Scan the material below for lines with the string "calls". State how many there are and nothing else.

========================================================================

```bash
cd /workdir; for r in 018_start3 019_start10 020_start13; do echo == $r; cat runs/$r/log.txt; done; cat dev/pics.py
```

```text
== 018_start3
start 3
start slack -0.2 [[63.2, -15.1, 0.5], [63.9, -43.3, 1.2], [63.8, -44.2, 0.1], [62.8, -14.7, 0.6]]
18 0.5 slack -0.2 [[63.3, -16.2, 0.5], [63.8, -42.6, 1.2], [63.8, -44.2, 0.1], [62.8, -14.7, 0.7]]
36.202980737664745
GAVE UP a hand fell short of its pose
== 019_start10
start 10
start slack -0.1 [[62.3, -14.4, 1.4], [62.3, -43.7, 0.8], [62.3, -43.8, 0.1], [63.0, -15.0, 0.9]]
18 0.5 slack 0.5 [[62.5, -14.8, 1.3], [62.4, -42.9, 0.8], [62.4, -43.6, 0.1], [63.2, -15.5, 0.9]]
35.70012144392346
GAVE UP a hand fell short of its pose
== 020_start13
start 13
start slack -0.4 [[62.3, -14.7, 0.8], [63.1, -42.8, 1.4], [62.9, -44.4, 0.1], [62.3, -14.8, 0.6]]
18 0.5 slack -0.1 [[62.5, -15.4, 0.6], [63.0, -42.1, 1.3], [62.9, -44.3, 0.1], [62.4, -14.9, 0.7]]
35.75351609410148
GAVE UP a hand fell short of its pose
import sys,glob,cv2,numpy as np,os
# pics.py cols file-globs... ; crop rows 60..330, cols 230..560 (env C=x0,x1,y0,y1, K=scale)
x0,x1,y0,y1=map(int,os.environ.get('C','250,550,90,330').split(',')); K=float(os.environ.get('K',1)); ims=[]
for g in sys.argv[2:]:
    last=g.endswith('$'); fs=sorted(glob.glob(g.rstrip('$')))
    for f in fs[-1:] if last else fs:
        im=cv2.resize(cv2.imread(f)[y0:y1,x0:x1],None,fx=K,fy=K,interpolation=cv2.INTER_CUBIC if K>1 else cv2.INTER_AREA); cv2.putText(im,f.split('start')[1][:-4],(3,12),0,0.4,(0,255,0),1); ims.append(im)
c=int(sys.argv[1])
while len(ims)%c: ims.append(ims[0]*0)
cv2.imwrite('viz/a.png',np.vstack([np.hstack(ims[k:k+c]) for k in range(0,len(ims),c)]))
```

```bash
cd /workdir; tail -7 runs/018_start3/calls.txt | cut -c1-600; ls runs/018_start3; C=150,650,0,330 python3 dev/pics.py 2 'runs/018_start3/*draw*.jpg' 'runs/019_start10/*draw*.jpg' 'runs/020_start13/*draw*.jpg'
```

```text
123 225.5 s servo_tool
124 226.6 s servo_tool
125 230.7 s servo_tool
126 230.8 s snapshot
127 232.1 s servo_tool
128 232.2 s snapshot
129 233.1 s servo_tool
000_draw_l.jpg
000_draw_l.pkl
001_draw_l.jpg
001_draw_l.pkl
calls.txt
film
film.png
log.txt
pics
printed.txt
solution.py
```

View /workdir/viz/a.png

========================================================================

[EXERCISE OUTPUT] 2